Fokus (3 bis 0 Tage vor dem Marathon):
Drei Tage vor dem Marathon beginnt man mit dem sogenannten „Carbo-Loading“. Während dieser Zeit füllt man seine Speicher mit Kohlenhydraten. Dies ist zudem der Startschuss für die letzte Phase. Plötzlich haben sich alle Zweifel und die ganze Gleichgültigkeit in pure Motivation verwandelt. Man denkt in diesen drei Tagen ausschliesslich an den Marathon. Jede und jeder redet nur noch darüber und die Zeitungen, Social Media etc. drehen sich nur noch um Marathon. Man geht die Startliste zum x-ten Mal durch und sucht sich seine härtesten Konkurrenten heraus. Man weiss plötzlich, dass während der Vorbereitung alles perfekt gelaufen ist und eine neue persönliche Bestzeit im Rahmen des Möglichen liegt. Alle Zweifel und alle Gleichgültigkeit sind plötzlich weggeblasen. Denkt man an den Start, entwickelt sich sofort ein mulmiges Gefühl in der Magengegend und man spürt Nervosität aufsteigen, die sich dann laufend verstärkt, je näher der Start rückt. Man ist froh, dass man sich an Routinen halten kann, die man bei früheren Marathons bereits erfolgreich getestet hat. Man will nur noch eines: laufen. Startschuss = Erlösung.

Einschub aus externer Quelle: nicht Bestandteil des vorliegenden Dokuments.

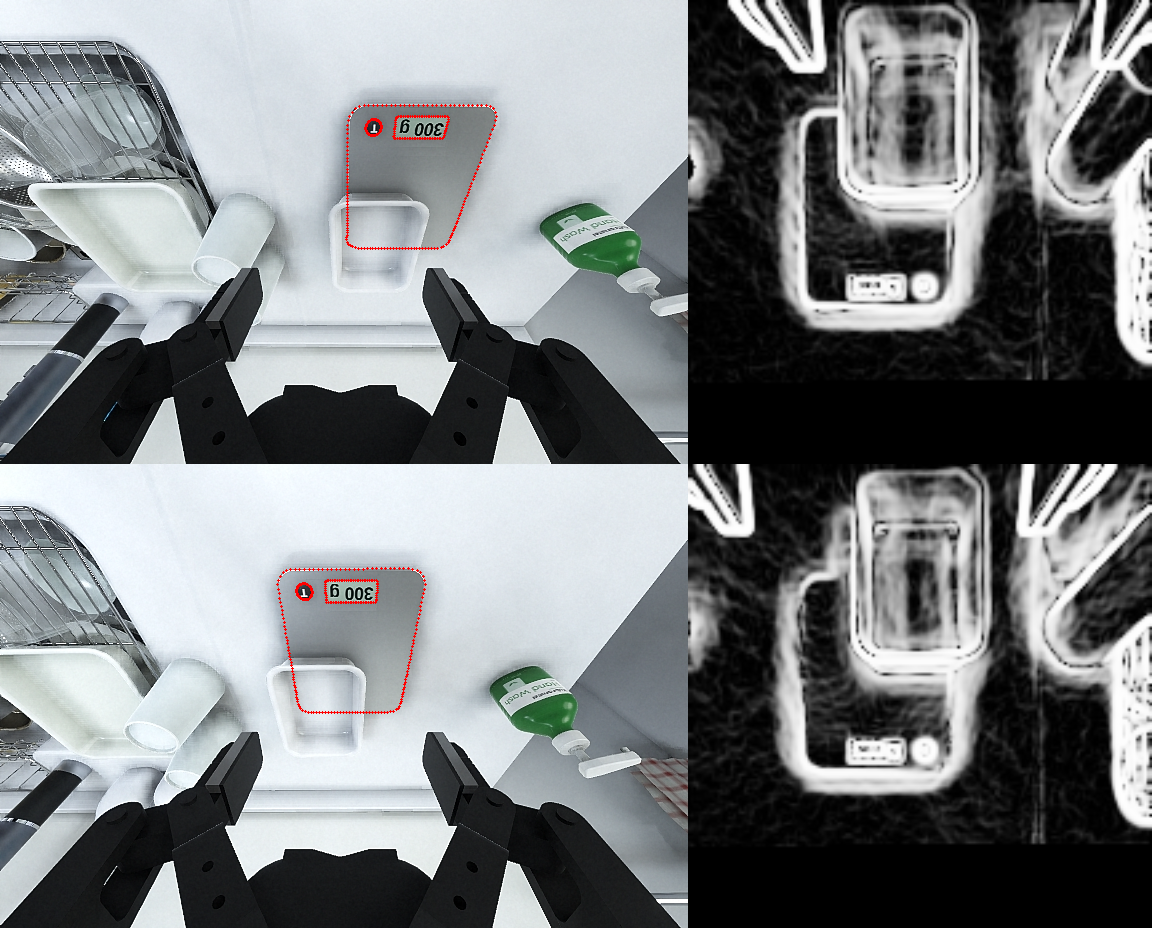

Wie oben angetönt denke ich, dass man mit negativen Gedanken einfach leben muss. Es hilft zu wissen, dass es sie geben wird. Während der nächsten „Zweifel“-Phase, lese ich dann einfach diesen Text nochmals durch und ich werde wissen, dass der „Fokus“ schon noch kommen wird…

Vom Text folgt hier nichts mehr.